GSSNS

My zen of training

I always liked structuring information, thoughts and thought processes, often into lists. Probably more often than I should have, the information I share with people I work with contains lists explaining my “train of thought” or the points I want to make. Although in some situation structuring information like this might be (or seem) artificial, I personally like the clarity of it. The best discussions or other displays of reasoning in natural language are like a mathematical proof, where a very clear thought process eventually leads to a “QED”.

To be able to do this in both written and spoken text, I like working with rules and guidelines that help me through these processes and take decisions. One very good example of this is the “Zen of Python” as defined by Tim Peters.

For (endurance) training I have maintained a similar “zen”. It’s based on countless conversations with friends, classmates, fellow athletes and people I work with. Most recently, via my work for Entalpi, my zen has been heavily influenced by Olav Aleksander Bu.

Below I will explain the current version of my zen. It can (and will!) change over time and I’ll update this post accordingly.

Zen of training

  1. Motivation leads to consistency
  2. More is better (unless it is over budget)
  3. Specificity is key
  4. The laws of physics are universal and unavoidable
  5. Training planning starts by setting a goal. Any goal.
  6. Optimize what is important. Ignore the rest.
  7. Train, test, rinse, repeat.

Motivation leads to consistency

Being motivated to train is the most important way to keep training. Sometimes that means skipping a workout because you don’t feel like it, sometimes it means changing the workout slightly, and sometimes it means doing something that is not optimal in itself or in the short term. Consistency is the most important way to accumulate the most training load over time.

More is better (unless it is over budget)

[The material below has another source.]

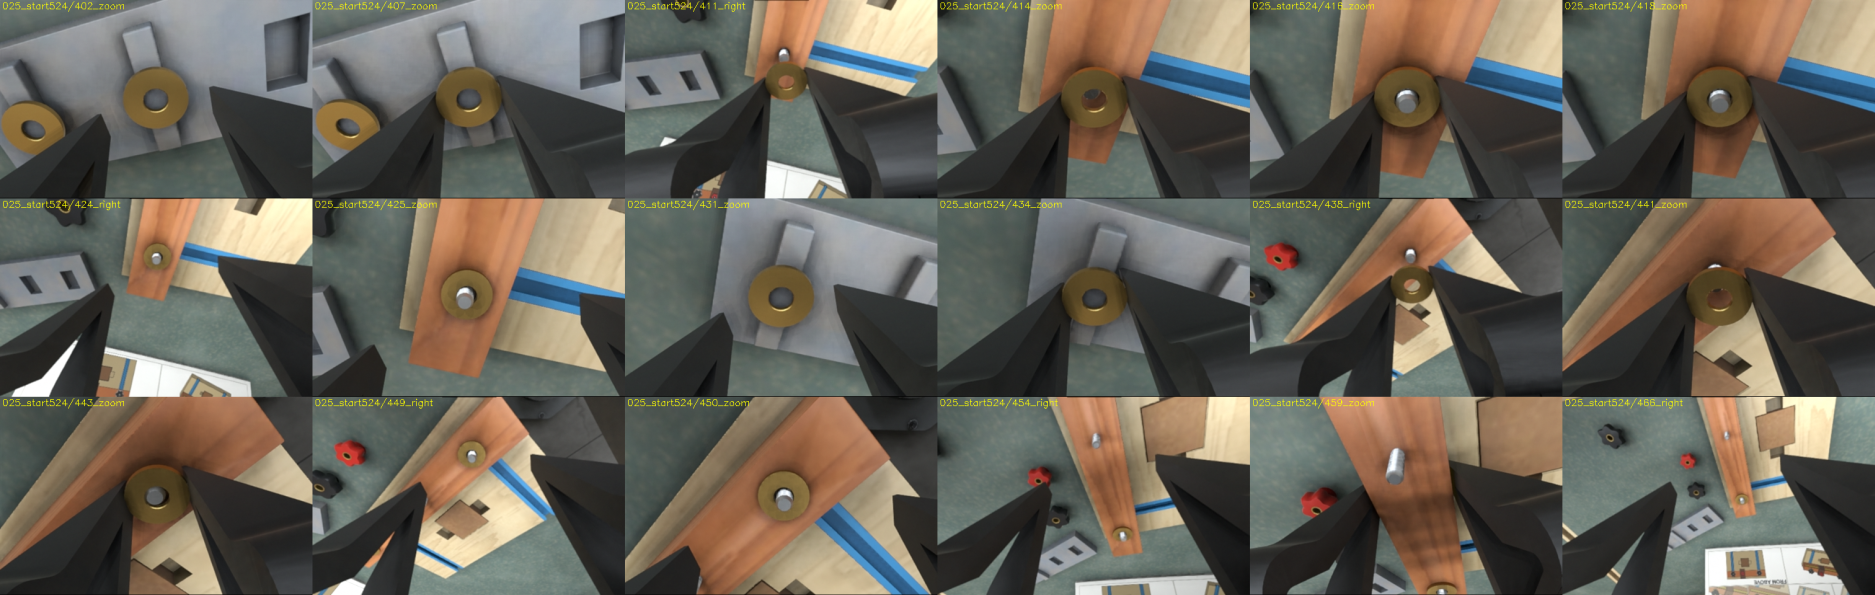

More training, while acknowledging specificity, correlates with better performance. However, there is an upper limit on your budget, whether that’s defined by your Maximum Sustainable Exercise Effort (MSEE), your weak left knee, or the amount of hours you want to spend with your family. Failing to train because you are over budget does more harm than the training stimulus does good: Supercompensation works, but only if load and rest are in balance.

Specificity is key

To get better at a specific task, you need to do more of that task. This applies to training intensity and volume, but also environment and equipment. A seemingly logical conclusion from this principle is that you should always train as you (plan to) race, but this is of course not the way to go. Sometimes you go slow, sometimes you go fast, and sometimes even faster. A varied training distribution is necessary to make room for improvement as also referenced by Skiba’s “lift the ceiling”.

The laws of physics are universal and unavoidable

Without energy, there is no power, and without power, there is no speed. Minimize losses in between.

Some things are very simple. Physics is not always simple, but it is very clear. There is a very clear relationship between energy, power and speed. Use this knowledge to find out where you can improve.

Training planning starts by setting a goal. Any goal.

“Just getting fit” only motivates you to some level. To really improve your performance, you need to have a clear goal. That goal can be “just finish this race” or “finish this race under 2 hours.” This goal will help you define your training. Training is the process of going from your current state to the goal state.

Optimize what is important. Ignore the rest.

Time to finish is the ultimate performance metric in most endurance sports. Only optimize metrics that increase performance. There’s no point in “maximizing lactate shuttle” if you don’t know if it leads to increased performance. Similarly, there’s no point in increasing your 5-minute power on the bike if you can only do that in your most unaerodynamic position. The highest VO2max or the highest power doesn’t win races, the fastest time to finish does.

Train, test, rinse, repeat.

Athletes train to improve. If you don’t know if and by how much you’re improving, there’s no point in training. Make sure that testing is part of your routine training schedule. But keep in mind: Training and testing are not pissing contests. They have a very specific purpose and are not a source of bragging rights.

Similar work

Without trying to put myself at the level of Stephen Seiler, my zen has had a similar purpose as the pyramid that he described in his “Seiler’s Hierarchy of Endurance Training Needs.” presentation. His pyramid is much more about physiology but there are more than a few similarities, especially in the way it can be used to take decisions around training planning.